Step 2: Create an Amazon S3 bucket

  1. To store the JAR file in Amazon S3 for use with MSK Connect, open the AWS Management Console, and then choose Amazon S3.

  2. In the Amazon S3 console, choose Create bucket, and enter a unique bucket name. For example, amzn-s3-demo-bucket1-eb-connector.

  3. Choose an appropriate Region for your Amazon S3 bucket. Make sure that it matches the Region where your MSK cluster is deployed.

  4. For Bucket settings, keep the default selections or adjust as needed.

  5. Choose Create bucket

  6. Upload the JAR file to the Amazon S3 bucket.

Step 3: Create a plugin in MSK Connect

  1. Open the AWS Management Console, and then navigate to MSK Connect.

  2. In the left navigation pane, choose Custom plugins.

  3. Choose Create plugin, and then enter a Plugin name. For example, eventbridge-sink-plugin.

  4. For Custom plugin location, paste the S3 object URL.

  5. Add an optional description for the plugin.

  6. Choose Create plugin.

After the plugin is created, you can use it to configure and deploy the EventBridge Kafka connector in MSK Connect.

Step 4: Create the connector

Before creating the connector, we recommend to create the required Kafka topic to avoid connector errors. To create the topic, use your client machine.

  1. In the left pane of the MSK console, choose Connectors, and then choose Create connector.

  2. In the list of plugins, choose eventbridge-sink-plugin, then choose Next.

  3. For the connector name, enter EventBridgeSink.

  4. In the list of clusters, choose your MSK cluster.

  5. Copy the following configuration for the connector and paste it into the Connector configuration field

    Replace the placeholders in the following configuration, as required.

    • Remove aws.eventbridge.endpoint.uri if your MSK cluster has public internet accesss.

    • If you use PrivateLink to securely connect from MSK to EventBridge, replace the DNS part after https:// with the correct private DNS name of the (optional) VPC interface endpoint for EventBridge that you created earlier.

    • Replace the EventBridge event bus ARN in the following configuration with the ARN of your event bus.

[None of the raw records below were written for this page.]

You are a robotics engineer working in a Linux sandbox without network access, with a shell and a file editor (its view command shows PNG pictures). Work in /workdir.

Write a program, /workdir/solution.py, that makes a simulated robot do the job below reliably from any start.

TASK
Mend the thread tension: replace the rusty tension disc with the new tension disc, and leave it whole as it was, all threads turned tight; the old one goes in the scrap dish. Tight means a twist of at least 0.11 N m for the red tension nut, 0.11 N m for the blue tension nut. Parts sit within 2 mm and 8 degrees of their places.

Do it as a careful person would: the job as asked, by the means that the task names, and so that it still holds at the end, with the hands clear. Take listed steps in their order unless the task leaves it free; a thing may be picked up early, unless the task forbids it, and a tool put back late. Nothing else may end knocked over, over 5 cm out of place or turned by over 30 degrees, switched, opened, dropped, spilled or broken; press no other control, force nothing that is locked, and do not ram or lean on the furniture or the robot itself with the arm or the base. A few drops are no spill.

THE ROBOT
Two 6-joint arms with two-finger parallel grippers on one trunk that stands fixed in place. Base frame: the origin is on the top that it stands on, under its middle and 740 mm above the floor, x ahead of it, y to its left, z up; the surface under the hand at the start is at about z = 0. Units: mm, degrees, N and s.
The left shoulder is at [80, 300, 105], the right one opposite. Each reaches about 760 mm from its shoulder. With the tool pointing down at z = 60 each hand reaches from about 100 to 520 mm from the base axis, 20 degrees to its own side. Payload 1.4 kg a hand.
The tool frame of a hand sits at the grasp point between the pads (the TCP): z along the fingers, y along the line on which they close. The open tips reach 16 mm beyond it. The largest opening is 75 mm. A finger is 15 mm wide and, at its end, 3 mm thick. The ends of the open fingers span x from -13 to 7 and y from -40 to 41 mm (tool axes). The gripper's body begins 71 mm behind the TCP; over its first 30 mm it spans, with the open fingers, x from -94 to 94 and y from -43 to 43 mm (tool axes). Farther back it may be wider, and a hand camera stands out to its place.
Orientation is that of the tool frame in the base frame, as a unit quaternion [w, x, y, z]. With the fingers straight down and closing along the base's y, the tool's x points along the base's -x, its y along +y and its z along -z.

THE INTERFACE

    • Update any Region-specific values.

    { "connector.class": "software.amazon.event.kafkaconnector.EventBridgeSinkConnector", "aws.eventbridge.connector.id": "msk-eventbridge-tutorial", "topics": "msk-eventbridge-tutorial", "tasks.max": "1", "aws.eventbridge.endpoint.uri": "https://events.us-east-1.amazonaws.com", "aws.eventbridge.eventbus.arn": "arn:aws:events:us-east-1:123456789012:event-bus/example-event-bus", "value.converter.schemas.enable": "false", "value.converter": "org.apache.kafka.connect.json.JsonConverter", "aws.eventbridge.region": "us-east-1", "auto.offset.reset": "earliest", "key.converter": "org.apache.kafka.connect.storage.StringConverter" }

    For more information about connector configuration, see eventbridge-kafka-connector.

    If needed, change the settings for workers and autoscaling. We also recommend to use the latest available (recommended) Apache Kafka Connect version from the dropdown. Under Access permissions, use the role created earlier. We also recommend to enable logging to CloudWatch for observability and troubleshooting. Adjust the other optional settings, such as tags, based on your needs. Then, deploy the connector and wait for the status to enter Running state.

Send messages to Kafka

You can configure message encodings, such as Apache Avro and JSON, by specifying different converters using the value.converter and, optionally, key.converter settings available in Kafka Connect.

The connector example in this topic is configured to work with JSON-encoded messages, as indicated by the use of org.apache.kafka.connect.json.JsonConverter for value converter. When the connector is in Running state, send records to the msk-eventbridge-tutorial Kafka topic from your client machine.